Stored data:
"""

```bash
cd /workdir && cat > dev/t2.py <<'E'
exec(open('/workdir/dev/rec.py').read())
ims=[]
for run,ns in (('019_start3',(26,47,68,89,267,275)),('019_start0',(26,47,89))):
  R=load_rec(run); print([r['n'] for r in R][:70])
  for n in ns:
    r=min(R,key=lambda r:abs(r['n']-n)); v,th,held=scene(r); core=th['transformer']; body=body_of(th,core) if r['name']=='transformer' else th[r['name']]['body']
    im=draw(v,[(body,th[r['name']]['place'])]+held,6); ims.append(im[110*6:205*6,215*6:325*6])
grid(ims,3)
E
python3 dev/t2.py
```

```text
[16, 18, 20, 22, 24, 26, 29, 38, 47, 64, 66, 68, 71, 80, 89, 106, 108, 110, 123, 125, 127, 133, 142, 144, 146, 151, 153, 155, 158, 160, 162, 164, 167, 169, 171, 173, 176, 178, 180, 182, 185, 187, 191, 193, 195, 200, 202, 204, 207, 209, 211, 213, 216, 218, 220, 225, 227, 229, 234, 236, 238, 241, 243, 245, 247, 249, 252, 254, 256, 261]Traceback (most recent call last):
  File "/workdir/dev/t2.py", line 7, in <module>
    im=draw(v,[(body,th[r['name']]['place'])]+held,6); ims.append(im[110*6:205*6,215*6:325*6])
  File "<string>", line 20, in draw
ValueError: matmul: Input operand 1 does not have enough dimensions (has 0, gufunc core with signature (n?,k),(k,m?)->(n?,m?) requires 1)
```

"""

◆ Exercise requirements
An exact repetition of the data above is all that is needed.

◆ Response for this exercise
```bash
cd /workdir && cat > dev/t2.py <<'E'
exec(open('/workdir/dev/rec.py').read())
ims=[]
for run,ns in (('019_start3',(26,47,68,89,267,275)),('019_start0',(26,47,89))):
  R=load_rec(run); print([r['n'] for r in R][:70])
  for n in ns:
    r=min(R,key=lambda r:abs(r['n']-n)); v,th,held=scene(r); core=th['transformer']; body=body_of(th,core) if r['name']=='transformer' else th[r['name']]['body']
    im=draw(v,[(body,th[r['name']]['place'])]+held,6); ims.append(im[110*6:205*6,215*6:325*6])
grid(ims,3)
E
python3 dev/t2.py
```

```text
[16, 18, 20, 22, 24, 26, 29, 38, 47, 64, 66, 68, 71, 80, 89, 106, 108, 110, 123, 125, 127, 133, 142, 144, 146, 151, 153, 155, 158, 160, 162, 164, 167, 169, 171, 173, 176, 178, 180, 182, 185, 187, 191, 193, 195, 200, 202, 204, 207, 209, 211, 213, 216, 218, 220, 225, 227, 229, 234, 236, 238, 241, 243, 245, 247, 249, 252, 254, 256, 261]Traceback (most recent call last):
  File "/workdir/dev/t2.py", line 7, in <module>
    im=draw(v,[(body,th[r['name']]['place'])]+held,6); ims.append(im[110*6:205*6,215*6:325*6])
  File "<string>", line 20, in draw
ValueError: matmul: Input operand 1 does not have enough dimensions (has 0, gufunc core with signature (n?,k),(k,m?)->(n?,m?) requires 1)
```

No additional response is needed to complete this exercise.